Voici un dossier en vidéo (5 mn 48) intitulé « FRAUDES AUX RIB ET ADMINISTRATIONS », avec une présentation par mes soins avant une interview de :

 

https://youtu.be/htOkXiOtxkM

 

Voir aussi une autre vidéo plus ancienne :

 

 

II. ARTICLE

 

 

Une facture est payée par une collectivité publique. Mais à la suite d’une escroquerie, c’est un malfrat qui encaisse le virement en lieu et place du fournisseur. Faut-il, alors, néanmoins payer le fournisseur ? Au risque d’un double décaissement pour la collectivité publique ?  

Réponse du Conseil d’Etat : OUI. Quitte à envisager des actions en responsabilité par ricochet (action récursoire, mise en cause de la faute du cocontractant…). Avec éventuelle compensation aux bons soins du juge. 

  • A. Le Conseil d’Etat confirme que c’est à la personne publique qu’il incombe de payer (quitte à envisager une action récursoire). Mais une position récente de la Cour de cassation va dans le sens de difficultés à trouver aisément une faute de l’entreprise…
  • B. Compléments (loi Fraude de 2018 ; conseils pratiques…)

 

A. Le Conseil d’Etat confirme que c’est à la personne publique qu’il incombe de payer (quitte à envisager une action récursoire).

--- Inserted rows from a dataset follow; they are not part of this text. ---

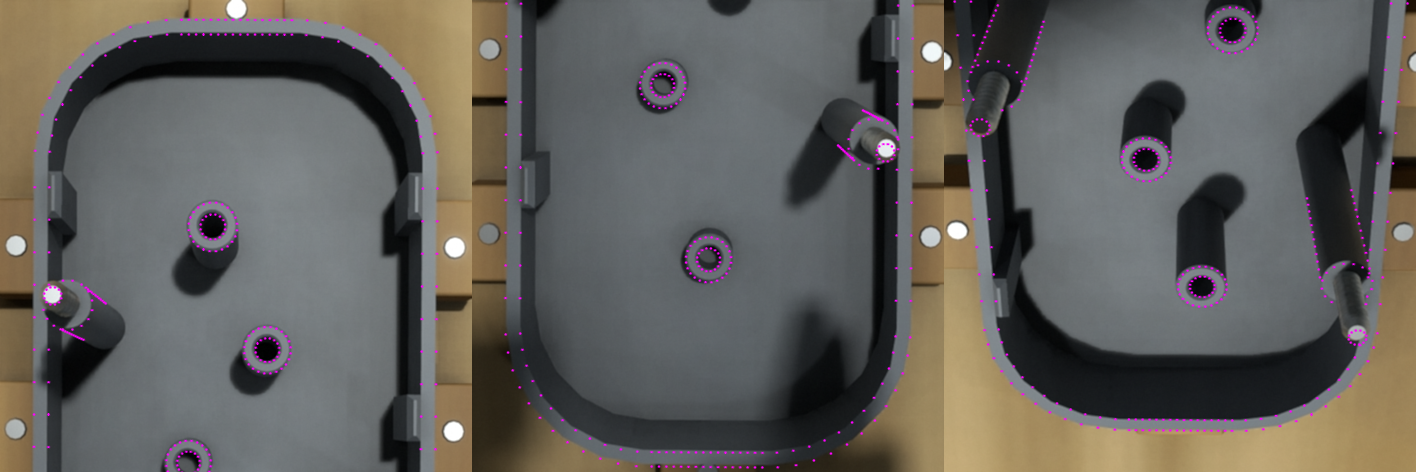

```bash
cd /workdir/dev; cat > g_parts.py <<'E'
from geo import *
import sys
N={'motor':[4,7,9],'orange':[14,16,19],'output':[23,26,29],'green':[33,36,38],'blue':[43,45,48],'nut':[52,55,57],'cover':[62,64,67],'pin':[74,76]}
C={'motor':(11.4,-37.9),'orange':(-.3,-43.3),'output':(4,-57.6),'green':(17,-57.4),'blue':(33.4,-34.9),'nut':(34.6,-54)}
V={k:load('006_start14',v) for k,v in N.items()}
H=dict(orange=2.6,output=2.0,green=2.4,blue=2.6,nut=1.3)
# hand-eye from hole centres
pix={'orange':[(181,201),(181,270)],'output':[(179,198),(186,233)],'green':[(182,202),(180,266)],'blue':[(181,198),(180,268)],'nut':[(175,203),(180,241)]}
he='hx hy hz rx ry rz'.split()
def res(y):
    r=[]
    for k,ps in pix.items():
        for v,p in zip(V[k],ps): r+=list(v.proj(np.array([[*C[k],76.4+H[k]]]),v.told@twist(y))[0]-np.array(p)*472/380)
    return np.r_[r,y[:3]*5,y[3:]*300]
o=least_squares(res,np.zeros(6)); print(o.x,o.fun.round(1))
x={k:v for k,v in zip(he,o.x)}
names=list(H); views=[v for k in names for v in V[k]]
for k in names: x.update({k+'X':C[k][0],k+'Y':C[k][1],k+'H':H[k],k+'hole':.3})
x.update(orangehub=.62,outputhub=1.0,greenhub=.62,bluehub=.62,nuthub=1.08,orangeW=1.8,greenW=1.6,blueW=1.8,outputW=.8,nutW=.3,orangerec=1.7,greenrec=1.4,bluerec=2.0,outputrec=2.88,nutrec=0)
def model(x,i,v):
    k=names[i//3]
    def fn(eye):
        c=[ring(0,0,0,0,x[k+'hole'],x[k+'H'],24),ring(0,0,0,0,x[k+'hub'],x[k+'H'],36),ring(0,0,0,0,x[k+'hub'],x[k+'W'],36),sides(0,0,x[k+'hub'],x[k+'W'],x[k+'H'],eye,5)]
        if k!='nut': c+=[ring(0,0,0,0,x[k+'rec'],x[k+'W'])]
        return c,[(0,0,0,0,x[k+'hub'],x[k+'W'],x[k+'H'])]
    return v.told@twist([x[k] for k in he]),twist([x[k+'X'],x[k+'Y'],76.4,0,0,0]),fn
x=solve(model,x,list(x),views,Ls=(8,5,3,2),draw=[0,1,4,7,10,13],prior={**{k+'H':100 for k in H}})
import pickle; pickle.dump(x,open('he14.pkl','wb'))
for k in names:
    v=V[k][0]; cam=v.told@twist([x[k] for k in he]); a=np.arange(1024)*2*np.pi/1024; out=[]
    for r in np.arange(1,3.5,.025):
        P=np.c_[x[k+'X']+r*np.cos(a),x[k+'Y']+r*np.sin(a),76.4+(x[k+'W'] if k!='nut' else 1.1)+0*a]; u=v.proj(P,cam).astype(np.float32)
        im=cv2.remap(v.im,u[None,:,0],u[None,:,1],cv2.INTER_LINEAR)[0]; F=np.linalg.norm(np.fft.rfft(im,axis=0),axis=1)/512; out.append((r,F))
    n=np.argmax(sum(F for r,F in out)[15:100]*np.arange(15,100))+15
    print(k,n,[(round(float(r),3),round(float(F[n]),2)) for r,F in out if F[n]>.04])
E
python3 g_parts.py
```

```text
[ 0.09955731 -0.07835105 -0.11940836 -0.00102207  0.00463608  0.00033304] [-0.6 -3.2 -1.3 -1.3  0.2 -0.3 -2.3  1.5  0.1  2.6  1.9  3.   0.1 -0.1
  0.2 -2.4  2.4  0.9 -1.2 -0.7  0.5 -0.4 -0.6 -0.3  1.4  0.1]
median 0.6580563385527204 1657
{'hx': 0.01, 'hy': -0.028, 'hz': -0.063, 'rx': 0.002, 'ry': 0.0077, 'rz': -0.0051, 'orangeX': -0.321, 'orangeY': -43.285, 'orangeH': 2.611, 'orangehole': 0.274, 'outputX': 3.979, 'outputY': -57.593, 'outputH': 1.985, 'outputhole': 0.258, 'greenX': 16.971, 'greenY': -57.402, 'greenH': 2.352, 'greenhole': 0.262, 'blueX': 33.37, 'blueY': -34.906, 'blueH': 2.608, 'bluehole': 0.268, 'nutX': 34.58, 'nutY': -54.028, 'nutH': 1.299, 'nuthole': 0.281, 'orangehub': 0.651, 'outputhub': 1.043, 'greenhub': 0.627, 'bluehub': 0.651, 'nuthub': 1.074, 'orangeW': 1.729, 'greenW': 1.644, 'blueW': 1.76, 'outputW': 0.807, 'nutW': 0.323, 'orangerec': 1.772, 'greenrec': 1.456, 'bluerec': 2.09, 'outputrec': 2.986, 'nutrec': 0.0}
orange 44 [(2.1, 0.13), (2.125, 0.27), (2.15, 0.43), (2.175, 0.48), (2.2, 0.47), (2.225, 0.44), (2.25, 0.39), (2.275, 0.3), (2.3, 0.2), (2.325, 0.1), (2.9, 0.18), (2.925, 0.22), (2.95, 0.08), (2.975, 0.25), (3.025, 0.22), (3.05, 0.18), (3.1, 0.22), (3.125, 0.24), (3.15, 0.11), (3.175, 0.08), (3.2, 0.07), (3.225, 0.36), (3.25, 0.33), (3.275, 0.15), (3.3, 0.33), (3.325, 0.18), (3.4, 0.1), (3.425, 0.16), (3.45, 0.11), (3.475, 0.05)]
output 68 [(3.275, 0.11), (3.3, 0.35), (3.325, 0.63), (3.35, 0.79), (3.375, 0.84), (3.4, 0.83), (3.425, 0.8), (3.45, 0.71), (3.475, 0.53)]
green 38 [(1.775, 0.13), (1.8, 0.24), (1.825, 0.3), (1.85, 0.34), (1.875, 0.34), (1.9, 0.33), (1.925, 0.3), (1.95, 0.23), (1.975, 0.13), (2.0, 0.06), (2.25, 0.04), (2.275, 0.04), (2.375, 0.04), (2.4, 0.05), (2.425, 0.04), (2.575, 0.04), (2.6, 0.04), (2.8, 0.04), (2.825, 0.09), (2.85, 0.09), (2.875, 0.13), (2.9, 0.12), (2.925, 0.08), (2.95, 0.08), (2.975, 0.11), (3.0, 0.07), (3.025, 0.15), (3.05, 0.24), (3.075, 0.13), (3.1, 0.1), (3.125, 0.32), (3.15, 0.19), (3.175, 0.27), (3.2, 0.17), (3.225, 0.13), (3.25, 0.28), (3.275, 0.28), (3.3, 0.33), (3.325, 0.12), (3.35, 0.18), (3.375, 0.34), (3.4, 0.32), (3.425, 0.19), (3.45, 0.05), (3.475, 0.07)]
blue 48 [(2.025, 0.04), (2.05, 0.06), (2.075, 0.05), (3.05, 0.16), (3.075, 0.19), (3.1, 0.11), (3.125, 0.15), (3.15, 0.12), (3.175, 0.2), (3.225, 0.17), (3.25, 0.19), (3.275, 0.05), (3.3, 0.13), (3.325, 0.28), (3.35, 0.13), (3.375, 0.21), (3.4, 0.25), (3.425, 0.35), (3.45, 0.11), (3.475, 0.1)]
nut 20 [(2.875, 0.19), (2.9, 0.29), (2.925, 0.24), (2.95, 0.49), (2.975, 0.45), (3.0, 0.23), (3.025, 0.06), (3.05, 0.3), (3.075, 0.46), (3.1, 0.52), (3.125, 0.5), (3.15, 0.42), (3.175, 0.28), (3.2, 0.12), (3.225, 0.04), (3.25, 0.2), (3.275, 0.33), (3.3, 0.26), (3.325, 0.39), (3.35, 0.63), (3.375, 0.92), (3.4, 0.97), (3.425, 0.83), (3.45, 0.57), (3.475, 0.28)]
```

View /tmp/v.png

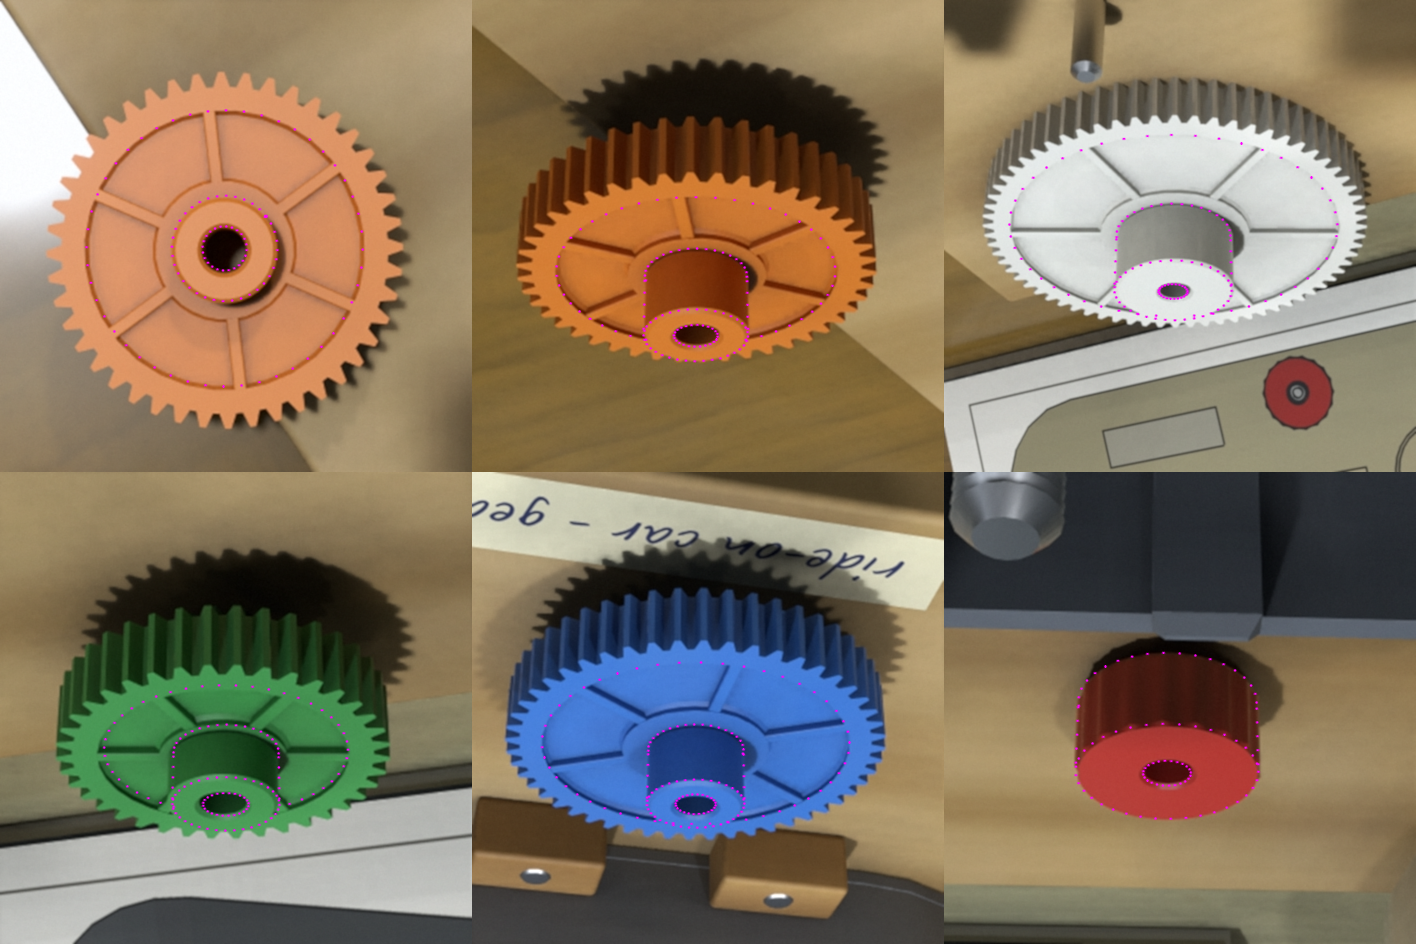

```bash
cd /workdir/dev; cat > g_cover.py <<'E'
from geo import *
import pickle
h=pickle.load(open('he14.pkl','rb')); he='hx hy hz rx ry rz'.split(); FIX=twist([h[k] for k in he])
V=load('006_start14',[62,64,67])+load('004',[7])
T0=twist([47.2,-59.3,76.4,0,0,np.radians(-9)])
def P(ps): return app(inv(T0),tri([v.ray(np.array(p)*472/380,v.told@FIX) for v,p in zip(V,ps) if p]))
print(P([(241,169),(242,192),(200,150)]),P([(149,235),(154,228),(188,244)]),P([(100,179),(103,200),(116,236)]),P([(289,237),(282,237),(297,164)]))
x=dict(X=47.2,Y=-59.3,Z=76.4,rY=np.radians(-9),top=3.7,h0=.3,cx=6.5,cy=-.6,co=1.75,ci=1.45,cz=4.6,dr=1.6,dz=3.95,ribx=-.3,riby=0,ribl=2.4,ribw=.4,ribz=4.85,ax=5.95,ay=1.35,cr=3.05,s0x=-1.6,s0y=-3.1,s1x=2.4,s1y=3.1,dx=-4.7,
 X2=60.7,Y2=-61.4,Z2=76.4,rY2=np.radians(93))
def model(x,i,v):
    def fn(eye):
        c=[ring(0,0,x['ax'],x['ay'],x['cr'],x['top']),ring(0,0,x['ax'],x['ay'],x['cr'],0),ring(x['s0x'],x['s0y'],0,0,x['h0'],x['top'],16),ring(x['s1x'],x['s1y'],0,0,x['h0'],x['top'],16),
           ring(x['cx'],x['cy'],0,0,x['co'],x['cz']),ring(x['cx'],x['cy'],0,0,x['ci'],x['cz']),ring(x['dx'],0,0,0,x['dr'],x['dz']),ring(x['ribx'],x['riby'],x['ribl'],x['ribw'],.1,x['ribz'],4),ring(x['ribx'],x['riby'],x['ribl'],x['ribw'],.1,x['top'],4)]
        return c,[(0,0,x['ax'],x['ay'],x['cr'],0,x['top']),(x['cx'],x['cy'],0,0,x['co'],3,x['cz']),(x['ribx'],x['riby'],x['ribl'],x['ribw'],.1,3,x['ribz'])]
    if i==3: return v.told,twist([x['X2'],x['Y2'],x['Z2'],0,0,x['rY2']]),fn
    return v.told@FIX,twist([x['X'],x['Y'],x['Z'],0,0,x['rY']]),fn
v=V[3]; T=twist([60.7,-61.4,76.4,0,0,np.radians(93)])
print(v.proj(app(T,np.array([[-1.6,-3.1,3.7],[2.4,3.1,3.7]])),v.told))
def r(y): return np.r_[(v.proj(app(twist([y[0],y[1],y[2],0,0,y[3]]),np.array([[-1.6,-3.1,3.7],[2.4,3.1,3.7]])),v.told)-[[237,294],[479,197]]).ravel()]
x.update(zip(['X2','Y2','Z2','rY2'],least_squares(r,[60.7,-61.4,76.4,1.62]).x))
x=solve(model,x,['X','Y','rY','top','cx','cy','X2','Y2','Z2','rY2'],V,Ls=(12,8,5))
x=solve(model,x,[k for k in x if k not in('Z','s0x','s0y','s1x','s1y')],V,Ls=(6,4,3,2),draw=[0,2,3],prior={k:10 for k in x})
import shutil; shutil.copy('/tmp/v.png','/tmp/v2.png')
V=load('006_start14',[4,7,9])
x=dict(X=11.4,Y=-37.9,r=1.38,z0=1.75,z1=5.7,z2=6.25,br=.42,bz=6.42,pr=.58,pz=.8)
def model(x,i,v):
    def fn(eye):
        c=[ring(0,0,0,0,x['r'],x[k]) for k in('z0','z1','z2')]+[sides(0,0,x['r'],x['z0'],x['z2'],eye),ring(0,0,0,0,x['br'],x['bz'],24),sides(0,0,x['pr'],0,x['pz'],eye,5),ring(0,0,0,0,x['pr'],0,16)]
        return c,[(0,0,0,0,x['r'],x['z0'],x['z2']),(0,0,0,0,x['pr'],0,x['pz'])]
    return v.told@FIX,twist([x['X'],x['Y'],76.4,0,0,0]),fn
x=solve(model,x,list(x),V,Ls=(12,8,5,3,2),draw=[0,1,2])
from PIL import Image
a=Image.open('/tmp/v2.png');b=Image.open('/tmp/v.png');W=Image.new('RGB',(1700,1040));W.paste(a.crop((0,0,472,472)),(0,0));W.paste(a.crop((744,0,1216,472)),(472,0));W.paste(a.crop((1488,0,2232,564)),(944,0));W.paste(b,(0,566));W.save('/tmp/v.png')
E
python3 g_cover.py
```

Mais une position récente de la Cour de cassation va dans le sens de difficultés à trouver aisément une faute de l’entreprise… 

 

De telles fraudes sur les RIB liés à telle ou telle facture ne sont pas rares, même si depuis la fin des factures papier (avant il y avait des fraudes via des vols postaux suivis de falsification des RIB…) et le développement de Chorus pro nous avons quelques verrous.

 

La première réponse est jurisprudentielle et vient de connaître une spectaculaire confirmation par le Conseil d’Etat.

OUI il faut alors payer le fournisseur.

Au risque d’un double décaissement pour la collectivité publique (avec une faute à se partager au cas par cas entre comptable [Etat et comptable à titre personnel] et collectivité.

Telle était déjà la position d’un TA et d’une CAA, au moins dans le cas où le comptable public aurait du s’en rendre compte ou aurait du exiger un avenant.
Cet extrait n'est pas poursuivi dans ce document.